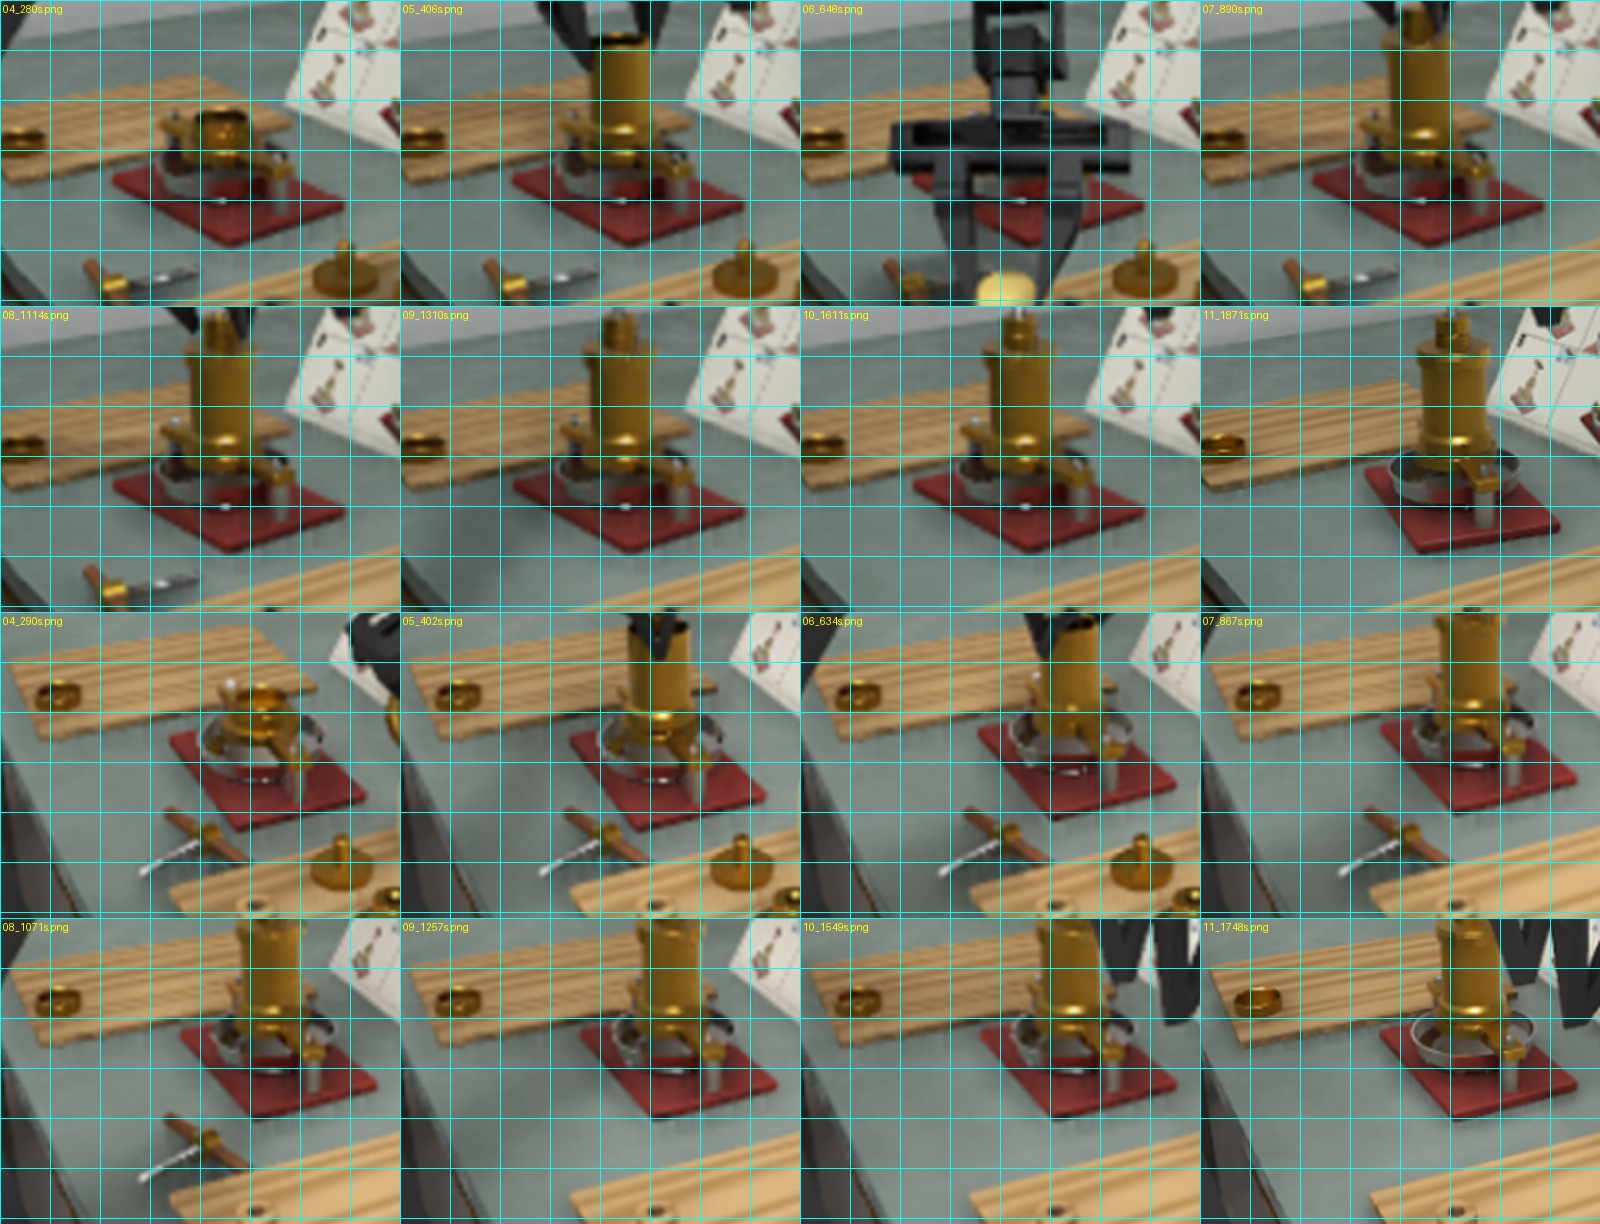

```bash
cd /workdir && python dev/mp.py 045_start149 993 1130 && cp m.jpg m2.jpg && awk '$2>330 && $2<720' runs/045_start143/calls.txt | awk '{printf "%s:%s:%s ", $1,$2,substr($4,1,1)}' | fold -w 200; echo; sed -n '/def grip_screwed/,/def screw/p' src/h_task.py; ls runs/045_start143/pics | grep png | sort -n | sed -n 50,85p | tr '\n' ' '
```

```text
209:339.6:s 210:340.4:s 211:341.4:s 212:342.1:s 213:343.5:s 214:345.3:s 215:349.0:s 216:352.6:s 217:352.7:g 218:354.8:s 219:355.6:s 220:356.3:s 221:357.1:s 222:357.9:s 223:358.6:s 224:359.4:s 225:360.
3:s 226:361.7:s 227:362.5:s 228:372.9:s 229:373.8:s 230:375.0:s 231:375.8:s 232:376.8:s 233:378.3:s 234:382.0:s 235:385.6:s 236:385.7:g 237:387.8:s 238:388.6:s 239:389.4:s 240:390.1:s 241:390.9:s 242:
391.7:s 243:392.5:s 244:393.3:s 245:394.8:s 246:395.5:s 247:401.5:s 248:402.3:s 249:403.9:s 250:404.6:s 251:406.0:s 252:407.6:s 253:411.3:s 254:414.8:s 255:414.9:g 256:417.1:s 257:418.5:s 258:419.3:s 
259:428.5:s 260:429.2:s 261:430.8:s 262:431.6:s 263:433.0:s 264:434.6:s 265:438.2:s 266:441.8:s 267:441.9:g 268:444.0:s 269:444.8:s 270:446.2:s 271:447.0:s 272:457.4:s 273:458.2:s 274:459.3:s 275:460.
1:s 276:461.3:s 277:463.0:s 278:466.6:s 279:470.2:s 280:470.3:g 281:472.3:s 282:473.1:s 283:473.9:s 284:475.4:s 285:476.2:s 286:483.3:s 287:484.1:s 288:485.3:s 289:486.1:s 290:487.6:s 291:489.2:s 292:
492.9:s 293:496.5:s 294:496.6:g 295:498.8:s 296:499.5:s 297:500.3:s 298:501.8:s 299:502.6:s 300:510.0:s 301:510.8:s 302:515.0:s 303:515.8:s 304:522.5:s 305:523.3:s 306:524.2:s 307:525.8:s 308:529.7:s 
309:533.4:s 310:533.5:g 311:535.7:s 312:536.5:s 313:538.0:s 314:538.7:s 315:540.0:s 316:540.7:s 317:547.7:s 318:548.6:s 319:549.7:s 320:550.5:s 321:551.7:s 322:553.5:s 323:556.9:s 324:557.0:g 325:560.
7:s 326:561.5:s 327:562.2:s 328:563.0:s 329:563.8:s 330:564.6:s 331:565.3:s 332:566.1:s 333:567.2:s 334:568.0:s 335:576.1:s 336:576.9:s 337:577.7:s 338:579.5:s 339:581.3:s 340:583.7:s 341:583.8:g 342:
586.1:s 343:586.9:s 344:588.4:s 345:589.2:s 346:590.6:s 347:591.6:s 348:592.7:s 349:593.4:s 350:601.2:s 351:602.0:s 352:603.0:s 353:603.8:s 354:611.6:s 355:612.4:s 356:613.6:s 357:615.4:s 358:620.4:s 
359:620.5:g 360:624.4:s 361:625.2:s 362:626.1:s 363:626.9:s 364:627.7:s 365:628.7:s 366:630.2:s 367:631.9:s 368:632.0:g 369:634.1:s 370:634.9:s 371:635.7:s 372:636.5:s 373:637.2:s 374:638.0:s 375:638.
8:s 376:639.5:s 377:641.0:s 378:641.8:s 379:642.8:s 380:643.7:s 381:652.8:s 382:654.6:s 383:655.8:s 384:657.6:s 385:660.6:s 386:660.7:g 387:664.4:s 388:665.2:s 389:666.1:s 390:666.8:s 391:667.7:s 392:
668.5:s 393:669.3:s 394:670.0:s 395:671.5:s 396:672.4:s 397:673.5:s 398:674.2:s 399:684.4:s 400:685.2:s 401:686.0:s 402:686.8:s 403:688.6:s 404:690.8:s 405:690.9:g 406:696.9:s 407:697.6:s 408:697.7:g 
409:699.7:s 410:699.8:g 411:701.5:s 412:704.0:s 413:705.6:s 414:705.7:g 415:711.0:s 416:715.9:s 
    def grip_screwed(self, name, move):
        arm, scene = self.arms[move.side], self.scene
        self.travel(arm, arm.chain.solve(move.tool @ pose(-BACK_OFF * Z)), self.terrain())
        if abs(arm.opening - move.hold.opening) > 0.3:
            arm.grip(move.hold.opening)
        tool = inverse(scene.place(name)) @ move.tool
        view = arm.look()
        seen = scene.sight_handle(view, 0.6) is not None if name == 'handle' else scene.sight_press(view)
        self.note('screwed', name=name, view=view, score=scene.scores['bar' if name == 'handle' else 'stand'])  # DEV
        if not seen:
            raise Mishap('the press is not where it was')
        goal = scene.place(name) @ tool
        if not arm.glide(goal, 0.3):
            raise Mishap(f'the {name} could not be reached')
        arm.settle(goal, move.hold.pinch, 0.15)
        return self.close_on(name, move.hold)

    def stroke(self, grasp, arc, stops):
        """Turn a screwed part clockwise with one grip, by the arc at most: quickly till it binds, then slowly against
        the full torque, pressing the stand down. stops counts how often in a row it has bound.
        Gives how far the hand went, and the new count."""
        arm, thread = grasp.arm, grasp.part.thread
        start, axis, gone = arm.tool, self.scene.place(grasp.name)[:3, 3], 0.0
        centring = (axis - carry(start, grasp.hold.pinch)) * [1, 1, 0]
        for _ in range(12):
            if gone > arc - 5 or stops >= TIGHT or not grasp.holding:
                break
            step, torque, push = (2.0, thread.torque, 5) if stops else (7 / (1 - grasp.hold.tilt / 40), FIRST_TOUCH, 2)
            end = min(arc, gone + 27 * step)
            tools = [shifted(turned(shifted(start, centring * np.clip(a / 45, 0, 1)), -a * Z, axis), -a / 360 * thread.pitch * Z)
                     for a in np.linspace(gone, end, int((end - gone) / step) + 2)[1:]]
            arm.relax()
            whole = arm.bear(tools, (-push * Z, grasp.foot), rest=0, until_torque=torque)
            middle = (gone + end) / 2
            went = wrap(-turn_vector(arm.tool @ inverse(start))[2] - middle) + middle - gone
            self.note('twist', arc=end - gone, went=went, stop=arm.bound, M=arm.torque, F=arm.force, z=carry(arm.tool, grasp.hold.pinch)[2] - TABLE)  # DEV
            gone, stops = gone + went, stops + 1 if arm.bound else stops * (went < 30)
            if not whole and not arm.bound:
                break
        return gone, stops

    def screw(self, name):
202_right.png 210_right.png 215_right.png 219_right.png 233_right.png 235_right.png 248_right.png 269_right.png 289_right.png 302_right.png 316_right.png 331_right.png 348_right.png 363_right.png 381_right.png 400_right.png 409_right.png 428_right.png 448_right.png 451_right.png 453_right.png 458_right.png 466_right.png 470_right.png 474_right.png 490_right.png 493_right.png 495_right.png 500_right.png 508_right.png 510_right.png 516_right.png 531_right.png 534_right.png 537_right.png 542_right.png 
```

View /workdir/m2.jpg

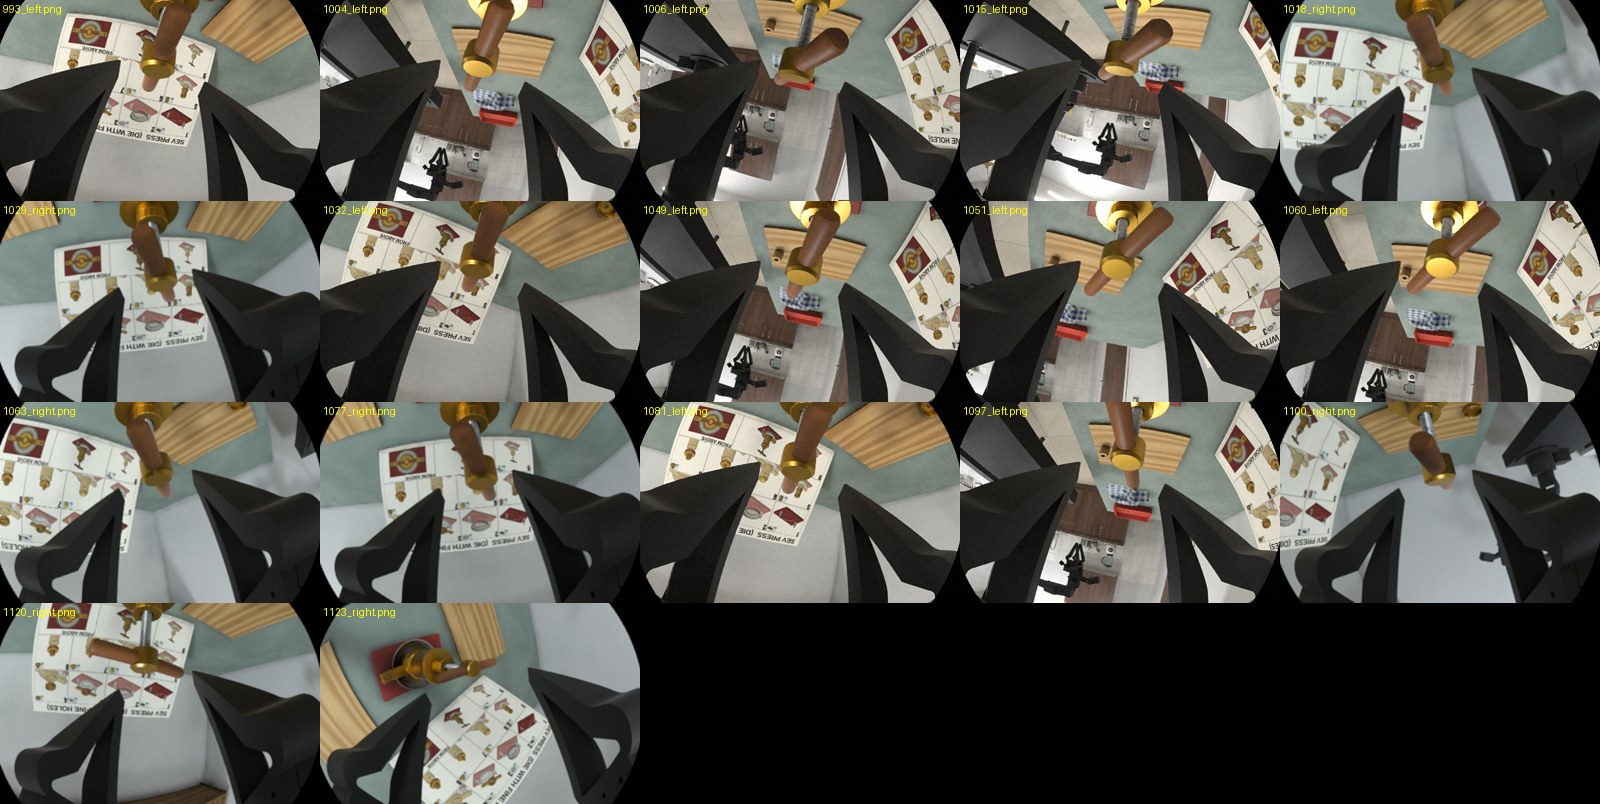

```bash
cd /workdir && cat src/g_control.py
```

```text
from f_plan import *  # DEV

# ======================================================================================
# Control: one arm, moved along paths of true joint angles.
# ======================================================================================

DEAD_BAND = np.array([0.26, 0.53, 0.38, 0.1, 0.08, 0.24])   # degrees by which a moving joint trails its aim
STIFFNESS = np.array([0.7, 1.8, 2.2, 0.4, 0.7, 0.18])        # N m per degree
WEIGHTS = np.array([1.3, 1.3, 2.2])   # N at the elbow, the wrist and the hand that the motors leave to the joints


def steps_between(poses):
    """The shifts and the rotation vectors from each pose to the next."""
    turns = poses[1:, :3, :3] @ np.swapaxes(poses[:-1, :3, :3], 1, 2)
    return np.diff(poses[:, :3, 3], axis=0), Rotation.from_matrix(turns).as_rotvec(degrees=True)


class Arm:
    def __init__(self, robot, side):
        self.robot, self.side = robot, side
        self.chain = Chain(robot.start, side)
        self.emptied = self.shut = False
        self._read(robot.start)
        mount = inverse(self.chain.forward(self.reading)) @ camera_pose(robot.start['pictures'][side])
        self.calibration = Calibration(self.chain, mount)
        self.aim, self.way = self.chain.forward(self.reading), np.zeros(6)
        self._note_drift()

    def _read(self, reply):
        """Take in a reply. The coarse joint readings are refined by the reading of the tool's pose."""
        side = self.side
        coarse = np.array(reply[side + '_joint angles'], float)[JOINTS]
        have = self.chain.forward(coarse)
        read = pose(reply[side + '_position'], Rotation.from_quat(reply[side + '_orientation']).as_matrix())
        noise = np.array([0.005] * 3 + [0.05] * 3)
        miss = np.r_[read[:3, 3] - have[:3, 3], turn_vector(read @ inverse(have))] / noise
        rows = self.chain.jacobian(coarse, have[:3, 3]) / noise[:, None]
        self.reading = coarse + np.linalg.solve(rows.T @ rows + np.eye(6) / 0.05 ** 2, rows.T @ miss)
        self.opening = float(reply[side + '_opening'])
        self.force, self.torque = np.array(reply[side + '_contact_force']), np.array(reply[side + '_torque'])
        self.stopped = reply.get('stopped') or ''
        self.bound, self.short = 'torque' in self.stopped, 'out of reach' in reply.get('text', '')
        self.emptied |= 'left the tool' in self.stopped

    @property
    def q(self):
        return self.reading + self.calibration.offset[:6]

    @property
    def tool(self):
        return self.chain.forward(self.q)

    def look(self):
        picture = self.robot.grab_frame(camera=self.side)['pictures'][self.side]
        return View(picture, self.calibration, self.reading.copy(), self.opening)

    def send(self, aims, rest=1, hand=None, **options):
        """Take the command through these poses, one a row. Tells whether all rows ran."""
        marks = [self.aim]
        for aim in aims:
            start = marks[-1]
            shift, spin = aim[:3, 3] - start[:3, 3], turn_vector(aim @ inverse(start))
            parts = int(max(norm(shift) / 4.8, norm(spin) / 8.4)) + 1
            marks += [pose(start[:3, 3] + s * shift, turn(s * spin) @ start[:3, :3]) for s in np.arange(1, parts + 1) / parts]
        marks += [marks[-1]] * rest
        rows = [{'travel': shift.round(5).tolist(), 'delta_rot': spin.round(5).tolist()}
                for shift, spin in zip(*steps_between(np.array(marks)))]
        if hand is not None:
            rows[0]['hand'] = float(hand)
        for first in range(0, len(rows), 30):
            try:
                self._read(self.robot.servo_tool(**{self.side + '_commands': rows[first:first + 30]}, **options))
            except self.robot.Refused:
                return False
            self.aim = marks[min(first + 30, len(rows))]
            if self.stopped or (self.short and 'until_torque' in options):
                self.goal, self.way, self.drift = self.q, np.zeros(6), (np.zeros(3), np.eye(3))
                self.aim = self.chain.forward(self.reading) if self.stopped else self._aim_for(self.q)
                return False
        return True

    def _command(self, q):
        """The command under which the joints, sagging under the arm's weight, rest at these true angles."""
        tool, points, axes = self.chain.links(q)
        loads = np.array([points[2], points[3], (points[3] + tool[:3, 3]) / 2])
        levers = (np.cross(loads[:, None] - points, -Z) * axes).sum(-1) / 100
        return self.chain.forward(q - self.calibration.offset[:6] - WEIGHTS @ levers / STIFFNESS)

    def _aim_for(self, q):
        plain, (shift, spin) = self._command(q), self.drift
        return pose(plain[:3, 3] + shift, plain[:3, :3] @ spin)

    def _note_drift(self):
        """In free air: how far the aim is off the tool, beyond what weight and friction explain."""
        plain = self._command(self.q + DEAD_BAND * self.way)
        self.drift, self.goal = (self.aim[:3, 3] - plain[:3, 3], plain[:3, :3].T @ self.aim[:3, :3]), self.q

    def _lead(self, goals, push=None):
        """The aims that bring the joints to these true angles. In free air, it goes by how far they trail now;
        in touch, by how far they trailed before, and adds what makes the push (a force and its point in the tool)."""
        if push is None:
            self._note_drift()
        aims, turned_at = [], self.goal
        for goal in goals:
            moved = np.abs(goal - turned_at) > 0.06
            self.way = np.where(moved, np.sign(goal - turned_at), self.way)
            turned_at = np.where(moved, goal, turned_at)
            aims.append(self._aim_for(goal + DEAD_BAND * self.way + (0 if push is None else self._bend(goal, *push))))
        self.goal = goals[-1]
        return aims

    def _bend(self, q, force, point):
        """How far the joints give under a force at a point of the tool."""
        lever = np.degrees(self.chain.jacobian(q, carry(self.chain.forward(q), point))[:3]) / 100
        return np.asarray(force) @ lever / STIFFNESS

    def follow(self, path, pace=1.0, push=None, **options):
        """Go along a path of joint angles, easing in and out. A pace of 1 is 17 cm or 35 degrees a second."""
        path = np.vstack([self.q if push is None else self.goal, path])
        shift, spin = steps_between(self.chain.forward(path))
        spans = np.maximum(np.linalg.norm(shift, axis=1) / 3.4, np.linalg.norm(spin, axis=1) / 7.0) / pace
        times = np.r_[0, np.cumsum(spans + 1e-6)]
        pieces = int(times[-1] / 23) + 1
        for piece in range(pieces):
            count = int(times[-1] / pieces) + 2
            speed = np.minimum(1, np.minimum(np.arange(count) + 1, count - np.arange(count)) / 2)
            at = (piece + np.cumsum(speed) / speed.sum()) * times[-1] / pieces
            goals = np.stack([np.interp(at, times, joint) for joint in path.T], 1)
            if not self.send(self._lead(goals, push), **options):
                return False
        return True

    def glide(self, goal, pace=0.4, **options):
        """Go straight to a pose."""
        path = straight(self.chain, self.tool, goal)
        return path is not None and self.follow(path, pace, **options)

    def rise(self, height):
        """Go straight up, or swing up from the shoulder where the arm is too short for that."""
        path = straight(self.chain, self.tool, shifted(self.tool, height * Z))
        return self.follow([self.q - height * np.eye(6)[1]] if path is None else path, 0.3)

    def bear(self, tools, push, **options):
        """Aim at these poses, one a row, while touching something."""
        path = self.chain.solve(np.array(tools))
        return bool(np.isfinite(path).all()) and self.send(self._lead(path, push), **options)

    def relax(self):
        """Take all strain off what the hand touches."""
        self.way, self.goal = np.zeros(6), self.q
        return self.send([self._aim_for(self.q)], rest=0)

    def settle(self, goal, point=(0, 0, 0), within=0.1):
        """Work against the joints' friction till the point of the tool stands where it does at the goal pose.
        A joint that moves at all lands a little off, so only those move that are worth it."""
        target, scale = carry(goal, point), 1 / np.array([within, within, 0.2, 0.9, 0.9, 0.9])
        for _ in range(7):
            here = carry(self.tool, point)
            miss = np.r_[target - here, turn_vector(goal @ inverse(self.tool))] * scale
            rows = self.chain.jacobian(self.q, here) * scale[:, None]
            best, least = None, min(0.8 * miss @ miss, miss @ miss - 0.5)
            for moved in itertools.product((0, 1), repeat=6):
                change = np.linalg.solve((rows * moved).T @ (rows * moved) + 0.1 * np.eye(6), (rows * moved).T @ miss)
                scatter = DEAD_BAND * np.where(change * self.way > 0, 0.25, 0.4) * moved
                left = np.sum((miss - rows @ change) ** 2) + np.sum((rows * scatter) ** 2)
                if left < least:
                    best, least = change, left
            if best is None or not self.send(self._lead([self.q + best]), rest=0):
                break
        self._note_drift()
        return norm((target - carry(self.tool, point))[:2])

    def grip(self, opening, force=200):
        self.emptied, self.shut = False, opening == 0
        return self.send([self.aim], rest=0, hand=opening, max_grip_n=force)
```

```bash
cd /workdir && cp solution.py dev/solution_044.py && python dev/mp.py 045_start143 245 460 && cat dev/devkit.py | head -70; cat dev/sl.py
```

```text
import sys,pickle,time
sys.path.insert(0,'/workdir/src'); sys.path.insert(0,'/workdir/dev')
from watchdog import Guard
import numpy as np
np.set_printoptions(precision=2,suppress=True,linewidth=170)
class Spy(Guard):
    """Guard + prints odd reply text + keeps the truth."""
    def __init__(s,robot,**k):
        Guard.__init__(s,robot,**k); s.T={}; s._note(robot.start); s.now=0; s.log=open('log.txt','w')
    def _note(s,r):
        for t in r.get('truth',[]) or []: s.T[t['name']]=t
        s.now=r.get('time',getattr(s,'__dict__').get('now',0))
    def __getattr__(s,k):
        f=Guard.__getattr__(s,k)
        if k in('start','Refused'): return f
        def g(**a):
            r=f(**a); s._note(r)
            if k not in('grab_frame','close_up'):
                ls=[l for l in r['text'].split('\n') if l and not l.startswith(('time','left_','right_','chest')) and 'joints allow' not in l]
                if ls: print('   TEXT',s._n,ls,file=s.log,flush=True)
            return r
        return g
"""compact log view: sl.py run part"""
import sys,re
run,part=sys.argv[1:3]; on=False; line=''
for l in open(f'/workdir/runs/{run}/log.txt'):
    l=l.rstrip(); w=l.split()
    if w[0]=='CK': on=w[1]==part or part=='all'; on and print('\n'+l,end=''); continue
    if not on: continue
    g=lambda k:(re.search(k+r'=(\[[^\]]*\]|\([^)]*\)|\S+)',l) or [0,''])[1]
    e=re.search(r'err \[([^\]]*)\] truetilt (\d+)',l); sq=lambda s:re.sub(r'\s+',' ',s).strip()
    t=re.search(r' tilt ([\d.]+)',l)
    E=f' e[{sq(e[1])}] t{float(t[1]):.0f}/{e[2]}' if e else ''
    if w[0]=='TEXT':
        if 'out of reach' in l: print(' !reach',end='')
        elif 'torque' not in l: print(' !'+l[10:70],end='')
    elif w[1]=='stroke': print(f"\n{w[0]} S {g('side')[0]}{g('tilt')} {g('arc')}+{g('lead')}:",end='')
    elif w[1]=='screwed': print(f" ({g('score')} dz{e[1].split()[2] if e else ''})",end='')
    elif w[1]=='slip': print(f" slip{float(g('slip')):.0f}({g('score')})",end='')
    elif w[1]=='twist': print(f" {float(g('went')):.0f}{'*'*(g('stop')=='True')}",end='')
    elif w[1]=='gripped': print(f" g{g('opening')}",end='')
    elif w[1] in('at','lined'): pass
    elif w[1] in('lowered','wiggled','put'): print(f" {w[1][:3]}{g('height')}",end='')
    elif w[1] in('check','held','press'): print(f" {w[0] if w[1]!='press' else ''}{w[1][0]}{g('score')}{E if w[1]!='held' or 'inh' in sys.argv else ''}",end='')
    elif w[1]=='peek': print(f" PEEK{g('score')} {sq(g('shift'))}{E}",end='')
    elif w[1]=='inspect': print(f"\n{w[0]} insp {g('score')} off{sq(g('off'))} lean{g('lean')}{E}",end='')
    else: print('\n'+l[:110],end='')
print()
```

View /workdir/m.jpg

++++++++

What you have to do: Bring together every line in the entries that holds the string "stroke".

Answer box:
    def stroke(self, grasp, arc, stops):
    elif w[1]=='stroke': print(f"\n{w[0]} S {g('side')[0]}{g('tilt')} {g('arc')}+{g('lead')}:",end='')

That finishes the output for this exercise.